Neil Lorimer, partner in the personal injury department, successfully settled a claim for a claimant who suffered a very severe concussive closed head injury resulting in significant brain injury, fractures to his neck and a broken jaw following a road traffic accident.

The claimant, was travelling in his 1952 Series MM Morris Minor vehicle when he was hit head on by a vehicle travelling on the wrong side of the road. The driver of the other vehicle was uninsured. Due to the severity of the head injury, the claimant now requires 24 hour supervision. This is at present provided by his wife, with support from an enabler and Headway Shropshire.

Due to the fact that the defendant was uninsured, the claim was pursued via the Motor Insurers Bureau, an organisation set up to compensate the victims of negligent uninsured and untraced drivers. The MIB accepted the defendant drove his car negligently but argued that the claimant was partly to blame as he had not fitted his Morris Minor with seatbelts and should lose up to 25% of his damages.

We argued that it was not compulsory under the criminal law to fit seatbelts to a vehicle of that age, that it would affect its aesthetic quality and that the claimant was not acting unreasonably as many owners of such vehicles including enthusiasts, Magistrates and teachers have not fitted seatbelts. If a Court had found in favour of the defendant it would have had a massive impact on classic car owners.

The expert evidence showed that if seatbelts had been fitted it could well have significantly reduced the injuries.
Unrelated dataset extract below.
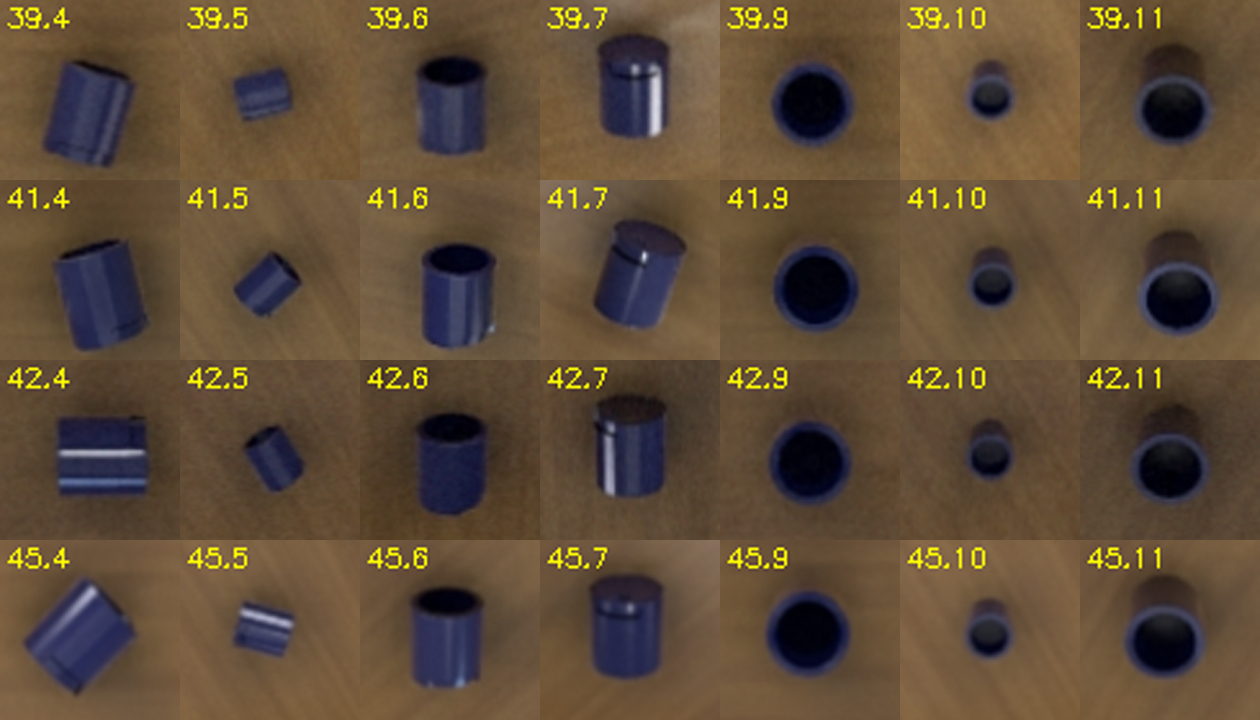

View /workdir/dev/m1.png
Settlement was reached with the Bureau, giving no discount for the seatbelt argument, for a lump sum of £450,000 and then periodical payments for the rest of the claimant's life starting at £25,000 per year and increasing to £45,000 in November 2011.

A new law giving the Court powers to award Periodical Payment Orders came into force on 1 April 2005 and as such this was one of the first cases to take advantage of these new powers.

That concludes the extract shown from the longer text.